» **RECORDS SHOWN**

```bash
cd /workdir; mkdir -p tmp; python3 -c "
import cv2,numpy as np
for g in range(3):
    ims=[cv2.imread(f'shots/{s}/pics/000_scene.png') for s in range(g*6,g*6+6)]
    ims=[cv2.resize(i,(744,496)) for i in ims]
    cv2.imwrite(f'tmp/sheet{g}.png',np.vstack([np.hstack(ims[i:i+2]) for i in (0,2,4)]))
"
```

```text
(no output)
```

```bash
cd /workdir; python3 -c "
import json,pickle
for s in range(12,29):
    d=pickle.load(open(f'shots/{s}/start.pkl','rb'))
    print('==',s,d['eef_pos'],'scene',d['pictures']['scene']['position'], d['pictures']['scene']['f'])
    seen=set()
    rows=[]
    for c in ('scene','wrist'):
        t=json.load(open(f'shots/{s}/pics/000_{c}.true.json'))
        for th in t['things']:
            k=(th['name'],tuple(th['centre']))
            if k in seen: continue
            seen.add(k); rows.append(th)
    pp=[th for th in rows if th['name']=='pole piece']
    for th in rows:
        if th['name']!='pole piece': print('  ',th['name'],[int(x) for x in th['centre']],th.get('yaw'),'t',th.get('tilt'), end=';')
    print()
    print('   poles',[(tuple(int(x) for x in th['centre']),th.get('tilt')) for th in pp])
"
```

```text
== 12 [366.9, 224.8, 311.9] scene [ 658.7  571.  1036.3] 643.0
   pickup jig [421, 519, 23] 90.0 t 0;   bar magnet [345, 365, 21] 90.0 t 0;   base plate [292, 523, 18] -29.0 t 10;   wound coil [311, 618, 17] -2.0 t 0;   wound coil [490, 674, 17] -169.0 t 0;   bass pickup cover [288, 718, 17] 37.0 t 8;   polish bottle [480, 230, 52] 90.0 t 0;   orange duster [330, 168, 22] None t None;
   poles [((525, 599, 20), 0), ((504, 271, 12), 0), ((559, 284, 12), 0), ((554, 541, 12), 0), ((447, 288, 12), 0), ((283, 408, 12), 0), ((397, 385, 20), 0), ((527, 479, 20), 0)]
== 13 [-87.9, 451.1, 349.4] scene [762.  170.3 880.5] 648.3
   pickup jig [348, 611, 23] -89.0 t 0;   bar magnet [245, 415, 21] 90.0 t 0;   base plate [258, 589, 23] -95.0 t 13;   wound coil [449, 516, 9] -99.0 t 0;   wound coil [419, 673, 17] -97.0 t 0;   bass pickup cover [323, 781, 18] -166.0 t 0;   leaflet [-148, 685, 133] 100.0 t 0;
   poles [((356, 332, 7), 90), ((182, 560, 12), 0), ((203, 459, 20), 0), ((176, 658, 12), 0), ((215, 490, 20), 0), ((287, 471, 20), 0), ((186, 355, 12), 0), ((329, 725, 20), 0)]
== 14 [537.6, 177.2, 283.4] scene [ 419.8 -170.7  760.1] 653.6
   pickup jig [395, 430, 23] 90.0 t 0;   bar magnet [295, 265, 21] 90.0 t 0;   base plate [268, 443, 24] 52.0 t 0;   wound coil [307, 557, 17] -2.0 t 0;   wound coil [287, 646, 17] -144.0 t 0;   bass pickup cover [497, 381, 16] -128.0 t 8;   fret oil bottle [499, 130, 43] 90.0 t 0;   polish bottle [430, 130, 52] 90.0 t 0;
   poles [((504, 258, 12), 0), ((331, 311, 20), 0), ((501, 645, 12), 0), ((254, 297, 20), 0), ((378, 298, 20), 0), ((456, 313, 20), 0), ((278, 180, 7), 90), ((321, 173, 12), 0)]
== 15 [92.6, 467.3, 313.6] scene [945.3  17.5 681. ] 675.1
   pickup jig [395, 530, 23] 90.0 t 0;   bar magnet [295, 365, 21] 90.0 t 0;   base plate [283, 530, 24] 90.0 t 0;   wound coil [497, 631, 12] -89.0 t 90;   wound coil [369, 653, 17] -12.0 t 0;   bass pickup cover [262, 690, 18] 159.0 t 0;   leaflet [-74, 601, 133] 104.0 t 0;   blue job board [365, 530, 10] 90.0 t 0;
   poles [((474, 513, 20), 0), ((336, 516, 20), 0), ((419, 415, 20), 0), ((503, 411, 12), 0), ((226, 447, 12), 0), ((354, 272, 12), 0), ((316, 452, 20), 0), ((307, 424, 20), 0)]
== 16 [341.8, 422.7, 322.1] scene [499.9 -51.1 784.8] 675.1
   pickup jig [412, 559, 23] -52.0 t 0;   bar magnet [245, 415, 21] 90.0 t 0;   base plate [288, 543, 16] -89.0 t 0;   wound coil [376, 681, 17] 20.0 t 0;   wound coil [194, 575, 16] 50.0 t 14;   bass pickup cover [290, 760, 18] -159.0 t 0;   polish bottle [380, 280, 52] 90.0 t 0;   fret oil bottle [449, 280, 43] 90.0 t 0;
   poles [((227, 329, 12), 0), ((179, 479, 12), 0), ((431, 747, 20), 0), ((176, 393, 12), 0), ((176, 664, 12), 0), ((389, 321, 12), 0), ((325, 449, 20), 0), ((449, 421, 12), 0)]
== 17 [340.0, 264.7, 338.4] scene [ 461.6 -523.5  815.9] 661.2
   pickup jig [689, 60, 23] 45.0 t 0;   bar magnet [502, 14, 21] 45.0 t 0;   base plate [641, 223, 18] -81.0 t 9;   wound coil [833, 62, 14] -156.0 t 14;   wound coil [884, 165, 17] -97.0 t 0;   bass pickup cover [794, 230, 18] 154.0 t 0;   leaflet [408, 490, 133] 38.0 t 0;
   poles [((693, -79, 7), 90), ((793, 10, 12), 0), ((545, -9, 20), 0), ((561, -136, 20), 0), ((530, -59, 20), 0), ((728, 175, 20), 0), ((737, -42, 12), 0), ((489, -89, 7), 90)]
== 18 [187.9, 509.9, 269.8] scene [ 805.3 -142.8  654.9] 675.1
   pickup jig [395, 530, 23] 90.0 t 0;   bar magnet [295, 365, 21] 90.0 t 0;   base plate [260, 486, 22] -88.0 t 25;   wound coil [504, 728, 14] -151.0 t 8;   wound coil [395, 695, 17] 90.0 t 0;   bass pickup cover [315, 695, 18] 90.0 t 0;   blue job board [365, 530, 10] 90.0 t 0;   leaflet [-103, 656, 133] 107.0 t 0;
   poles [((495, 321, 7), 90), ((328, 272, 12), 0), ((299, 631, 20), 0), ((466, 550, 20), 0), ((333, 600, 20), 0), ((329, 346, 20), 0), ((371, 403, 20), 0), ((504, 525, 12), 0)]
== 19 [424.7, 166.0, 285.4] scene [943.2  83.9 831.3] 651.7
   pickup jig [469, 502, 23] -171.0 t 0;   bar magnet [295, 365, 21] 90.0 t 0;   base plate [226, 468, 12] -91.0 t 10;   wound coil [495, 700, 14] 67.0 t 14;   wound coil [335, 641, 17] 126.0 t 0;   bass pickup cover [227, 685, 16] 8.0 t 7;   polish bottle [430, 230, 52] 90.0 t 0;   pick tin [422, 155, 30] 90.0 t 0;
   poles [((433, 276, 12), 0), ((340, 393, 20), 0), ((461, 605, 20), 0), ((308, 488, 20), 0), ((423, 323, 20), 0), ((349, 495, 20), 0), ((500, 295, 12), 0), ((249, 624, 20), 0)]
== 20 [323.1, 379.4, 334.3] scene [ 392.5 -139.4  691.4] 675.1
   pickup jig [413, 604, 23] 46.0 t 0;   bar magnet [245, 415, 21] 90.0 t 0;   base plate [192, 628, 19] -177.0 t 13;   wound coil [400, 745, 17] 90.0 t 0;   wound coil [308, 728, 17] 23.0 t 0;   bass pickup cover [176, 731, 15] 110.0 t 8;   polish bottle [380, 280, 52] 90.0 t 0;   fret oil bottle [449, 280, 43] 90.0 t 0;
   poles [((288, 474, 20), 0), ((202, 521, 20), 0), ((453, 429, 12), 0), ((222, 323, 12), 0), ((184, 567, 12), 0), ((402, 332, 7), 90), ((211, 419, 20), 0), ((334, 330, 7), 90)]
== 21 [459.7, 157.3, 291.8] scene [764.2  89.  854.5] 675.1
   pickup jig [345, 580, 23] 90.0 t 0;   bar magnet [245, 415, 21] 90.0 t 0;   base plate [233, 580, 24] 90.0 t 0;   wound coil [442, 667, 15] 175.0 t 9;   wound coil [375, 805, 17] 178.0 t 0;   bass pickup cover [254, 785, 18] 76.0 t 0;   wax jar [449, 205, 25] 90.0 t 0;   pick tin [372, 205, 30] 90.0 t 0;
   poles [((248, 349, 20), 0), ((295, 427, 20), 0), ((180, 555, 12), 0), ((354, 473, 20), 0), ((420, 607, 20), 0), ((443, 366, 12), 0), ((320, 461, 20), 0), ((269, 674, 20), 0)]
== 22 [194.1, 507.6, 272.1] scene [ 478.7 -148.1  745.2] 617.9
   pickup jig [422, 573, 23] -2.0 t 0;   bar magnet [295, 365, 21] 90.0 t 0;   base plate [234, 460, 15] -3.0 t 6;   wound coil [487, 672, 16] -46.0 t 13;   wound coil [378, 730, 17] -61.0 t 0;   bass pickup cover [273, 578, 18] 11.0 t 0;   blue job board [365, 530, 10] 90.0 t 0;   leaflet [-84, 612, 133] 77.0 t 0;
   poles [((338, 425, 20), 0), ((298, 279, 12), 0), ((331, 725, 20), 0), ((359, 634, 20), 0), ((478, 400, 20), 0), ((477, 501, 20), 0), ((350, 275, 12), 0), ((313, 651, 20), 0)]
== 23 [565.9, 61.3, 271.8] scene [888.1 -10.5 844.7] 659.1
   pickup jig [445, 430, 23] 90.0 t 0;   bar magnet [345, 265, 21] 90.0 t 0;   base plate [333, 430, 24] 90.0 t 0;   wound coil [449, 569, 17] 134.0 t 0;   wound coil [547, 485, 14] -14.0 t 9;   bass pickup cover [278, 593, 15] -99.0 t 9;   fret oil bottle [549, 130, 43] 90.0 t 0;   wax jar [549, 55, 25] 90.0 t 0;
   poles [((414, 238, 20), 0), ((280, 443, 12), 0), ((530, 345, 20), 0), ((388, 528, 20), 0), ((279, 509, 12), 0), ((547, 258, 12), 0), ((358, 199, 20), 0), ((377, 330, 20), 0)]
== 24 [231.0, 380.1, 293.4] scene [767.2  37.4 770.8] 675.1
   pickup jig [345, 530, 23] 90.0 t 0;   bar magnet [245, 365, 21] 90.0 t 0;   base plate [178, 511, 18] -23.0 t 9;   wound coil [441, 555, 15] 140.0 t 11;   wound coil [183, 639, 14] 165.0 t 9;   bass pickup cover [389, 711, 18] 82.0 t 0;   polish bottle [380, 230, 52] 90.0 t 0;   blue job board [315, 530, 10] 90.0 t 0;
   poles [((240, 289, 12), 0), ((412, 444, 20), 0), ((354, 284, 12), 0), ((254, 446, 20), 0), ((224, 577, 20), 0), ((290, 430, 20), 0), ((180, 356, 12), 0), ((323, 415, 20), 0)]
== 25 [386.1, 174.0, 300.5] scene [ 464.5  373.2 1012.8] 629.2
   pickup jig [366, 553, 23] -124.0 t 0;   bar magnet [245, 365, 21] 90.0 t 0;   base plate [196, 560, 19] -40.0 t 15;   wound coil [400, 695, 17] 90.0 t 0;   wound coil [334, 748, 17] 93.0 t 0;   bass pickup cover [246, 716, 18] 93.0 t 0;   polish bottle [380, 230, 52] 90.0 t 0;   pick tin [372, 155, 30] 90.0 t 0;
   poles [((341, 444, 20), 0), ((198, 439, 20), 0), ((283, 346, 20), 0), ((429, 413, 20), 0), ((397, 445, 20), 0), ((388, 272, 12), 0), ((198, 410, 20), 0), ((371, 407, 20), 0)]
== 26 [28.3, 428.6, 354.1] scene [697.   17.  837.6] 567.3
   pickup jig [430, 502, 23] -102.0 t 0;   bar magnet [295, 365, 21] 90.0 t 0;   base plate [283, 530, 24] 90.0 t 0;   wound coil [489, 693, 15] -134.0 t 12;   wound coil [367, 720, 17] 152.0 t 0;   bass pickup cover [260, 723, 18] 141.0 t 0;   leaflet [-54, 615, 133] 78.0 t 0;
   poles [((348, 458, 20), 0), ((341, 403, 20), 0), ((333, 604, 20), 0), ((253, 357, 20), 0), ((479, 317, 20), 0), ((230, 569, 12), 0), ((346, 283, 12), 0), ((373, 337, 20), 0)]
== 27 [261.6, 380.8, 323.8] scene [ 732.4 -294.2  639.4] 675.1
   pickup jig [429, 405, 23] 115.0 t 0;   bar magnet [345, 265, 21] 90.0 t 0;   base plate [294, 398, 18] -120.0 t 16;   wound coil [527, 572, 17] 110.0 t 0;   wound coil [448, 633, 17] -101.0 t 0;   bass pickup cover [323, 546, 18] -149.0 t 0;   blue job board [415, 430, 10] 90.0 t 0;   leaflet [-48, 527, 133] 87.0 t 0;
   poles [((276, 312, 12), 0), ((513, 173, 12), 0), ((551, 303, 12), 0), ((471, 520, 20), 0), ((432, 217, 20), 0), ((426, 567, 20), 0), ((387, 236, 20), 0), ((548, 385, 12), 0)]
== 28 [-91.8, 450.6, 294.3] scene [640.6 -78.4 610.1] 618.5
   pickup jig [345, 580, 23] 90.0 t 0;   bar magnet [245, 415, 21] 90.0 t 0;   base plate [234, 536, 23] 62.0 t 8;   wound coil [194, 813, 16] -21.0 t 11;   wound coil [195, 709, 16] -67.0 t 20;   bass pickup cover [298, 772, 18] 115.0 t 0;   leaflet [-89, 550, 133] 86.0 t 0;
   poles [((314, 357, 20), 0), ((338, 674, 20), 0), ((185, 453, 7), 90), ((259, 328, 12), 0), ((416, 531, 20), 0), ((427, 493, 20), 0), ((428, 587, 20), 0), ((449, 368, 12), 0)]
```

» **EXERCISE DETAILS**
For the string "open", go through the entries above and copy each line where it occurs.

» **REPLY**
    d=pickle.load(open(f'shots/{s}/start.pkl','rb'))
        t=json.load(open(f'shots/{s}/pics/000_{c}.true.json'))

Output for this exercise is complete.